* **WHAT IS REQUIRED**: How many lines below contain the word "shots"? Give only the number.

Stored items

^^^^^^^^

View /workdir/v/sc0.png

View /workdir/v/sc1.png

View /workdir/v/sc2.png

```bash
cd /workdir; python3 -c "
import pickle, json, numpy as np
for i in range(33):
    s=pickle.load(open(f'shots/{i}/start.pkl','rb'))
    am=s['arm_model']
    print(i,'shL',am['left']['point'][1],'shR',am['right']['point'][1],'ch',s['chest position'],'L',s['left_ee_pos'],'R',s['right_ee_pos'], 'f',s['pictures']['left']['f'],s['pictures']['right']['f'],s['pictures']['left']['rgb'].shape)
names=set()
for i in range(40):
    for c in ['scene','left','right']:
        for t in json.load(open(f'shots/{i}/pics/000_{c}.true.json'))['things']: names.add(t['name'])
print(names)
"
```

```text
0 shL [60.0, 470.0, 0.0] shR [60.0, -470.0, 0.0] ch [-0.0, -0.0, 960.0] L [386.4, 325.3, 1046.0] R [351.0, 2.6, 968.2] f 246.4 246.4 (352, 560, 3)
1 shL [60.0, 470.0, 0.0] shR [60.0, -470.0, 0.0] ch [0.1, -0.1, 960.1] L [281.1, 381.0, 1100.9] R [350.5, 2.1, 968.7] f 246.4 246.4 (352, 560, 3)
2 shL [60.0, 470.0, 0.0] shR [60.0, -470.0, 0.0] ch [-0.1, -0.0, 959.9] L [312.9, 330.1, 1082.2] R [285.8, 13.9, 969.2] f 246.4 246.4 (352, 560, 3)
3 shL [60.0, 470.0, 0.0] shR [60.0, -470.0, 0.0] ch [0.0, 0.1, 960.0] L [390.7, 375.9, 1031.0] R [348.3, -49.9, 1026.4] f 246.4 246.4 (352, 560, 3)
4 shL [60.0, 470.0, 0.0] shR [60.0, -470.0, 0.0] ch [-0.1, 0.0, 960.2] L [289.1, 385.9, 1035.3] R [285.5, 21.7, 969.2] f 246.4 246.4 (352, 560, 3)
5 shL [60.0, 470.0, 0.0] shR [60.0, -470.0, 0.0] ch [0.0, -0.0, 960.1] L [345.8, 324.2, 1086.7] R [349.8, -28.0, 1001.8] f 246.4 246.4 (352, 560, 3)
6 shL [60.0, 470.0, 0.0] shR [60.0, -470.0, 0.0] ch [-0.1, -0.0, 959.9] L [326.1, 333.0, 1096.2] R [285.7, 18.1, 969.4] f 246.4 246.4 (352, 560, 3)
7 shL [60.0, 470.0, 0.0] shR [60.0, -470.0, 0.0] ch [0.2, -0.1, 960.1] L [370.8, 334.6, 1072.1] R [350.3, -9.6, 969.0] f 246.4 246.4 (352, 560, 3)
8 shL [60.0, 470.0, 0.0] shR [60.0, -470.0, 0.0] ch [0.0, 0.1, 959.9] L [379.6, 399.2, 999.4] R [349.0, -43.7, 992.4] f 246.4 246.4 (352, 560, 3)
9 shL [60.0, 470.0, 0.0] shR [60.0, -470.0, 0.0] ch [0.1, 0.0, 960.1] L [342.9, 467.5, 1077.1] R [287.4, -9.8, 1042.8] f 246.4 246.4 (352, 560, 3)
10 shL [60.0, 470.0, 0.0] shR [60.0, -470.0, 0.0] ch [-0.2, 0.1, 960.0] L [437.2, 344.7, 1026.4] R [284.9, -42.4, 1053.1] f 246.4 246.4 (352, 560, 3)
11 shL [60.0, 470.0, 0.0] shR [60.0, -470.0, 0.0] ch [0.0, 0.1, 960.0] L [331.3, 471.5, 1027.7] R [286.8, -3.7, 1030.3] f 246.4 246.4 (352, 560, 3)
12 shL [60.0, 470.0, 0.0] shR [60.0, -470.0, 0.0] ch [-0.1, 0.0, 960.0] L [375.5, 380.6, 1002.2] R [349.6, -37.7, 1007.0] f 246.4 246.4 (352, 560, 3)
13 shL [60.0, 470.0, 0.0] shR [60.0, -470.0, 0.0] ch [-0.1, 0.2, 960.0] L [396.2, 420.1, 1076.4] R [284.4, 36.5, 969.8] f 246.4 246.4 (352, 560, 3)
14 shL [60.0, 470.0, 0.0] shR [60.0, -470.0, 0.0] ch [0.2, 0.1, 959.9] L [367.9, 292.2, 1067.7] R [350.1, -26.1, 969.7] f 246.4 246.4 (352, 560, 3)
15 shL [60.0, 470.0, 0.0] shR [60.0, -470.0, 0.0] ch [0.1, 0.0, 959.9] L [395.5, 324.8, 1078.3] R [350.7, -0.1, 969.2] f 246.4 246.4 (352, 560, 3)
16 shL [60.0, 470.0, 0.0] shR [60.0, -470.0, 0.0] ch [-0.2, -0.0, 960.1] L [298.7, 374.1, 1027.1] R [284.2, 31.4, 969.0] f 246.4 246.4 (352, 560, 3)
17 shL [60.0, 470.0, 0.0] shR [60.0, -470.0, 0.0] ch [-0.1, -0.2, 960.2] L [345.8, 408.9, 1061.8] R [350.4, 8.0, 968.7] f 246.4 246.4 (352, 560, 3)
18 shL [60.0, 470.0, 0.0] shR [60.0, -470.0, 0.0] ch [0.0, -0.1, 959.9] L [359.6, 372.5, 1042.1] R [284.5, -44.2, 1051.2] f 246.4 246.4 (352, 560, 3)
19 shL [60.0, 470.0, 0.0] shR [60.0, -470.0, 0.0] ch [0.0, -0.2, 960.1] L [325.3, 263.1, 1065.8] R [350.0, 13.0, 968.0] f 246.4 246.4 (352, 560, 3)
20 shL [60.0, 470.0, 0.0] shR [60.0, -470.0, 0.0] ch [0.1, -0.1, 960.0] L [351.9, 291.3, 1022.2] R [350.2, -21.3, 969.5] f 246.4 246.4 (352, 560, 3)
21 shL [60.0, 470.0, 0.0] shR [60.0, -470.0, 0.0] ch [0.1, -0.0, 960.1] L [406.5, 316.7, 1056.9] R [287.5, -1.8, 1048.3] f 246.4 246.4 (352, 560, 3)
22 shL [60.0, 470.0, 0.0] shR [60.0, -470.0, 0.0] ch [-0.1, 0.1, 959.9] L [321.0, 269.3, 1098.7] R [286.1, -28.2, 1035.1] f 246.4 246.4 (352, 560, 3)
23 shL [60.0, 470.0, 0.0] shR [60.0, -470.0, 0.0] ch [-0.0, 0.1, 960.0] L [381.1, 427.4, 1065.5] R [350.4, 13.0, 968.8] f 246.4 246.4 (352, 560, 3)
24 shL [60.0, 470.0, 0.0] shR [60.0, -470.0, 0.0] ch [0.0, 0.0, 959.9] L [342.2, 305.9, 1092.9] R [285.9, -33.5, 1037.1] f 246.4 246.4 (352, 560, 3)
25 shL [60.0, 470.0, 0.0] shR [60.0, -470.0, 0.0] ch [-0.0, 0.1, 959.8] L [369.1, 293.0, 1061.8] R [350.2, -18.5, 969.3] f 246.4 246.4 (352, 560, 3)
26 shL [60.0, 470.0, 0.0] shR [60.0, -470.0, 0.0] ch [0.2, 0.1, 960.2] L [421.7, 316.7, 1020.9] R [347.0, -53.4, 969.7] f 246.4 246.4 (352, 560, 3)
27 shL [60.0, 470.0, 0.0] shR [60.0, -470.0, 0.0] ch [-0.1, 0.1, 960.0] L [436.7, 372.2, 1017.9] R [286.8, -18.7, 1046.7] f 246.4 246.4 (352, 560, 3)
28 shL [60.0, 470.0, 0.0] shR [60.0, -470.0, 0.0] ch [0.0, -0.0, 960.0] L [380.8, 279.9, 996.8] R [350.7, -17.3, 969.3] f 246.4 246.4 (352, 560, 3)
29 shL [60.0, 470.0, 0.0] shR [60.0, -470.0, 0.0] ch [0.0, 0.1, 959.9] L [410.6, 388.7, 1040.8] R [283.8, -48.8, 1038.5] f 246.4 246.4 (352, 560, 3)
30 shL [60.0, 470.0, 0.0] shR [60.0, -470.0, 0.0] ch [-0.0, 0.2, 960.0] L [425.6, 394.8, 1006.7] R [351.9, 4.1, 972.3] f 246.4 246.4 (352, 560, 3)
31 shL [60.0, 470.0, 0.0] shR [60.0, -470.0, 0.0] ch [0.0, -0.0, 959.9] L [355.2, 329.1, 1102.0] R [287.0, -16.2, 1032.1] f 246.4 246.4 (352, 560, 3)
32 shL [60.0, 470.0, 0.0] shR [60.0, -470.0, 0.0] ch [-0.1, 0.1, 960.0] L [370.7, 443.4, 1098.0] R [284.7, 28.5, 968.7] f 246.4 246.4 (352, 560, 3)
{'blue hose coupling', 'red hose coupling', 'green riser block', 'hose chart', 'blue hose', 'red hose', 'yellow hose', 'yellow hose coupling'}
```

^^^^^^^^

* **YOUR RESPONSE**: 2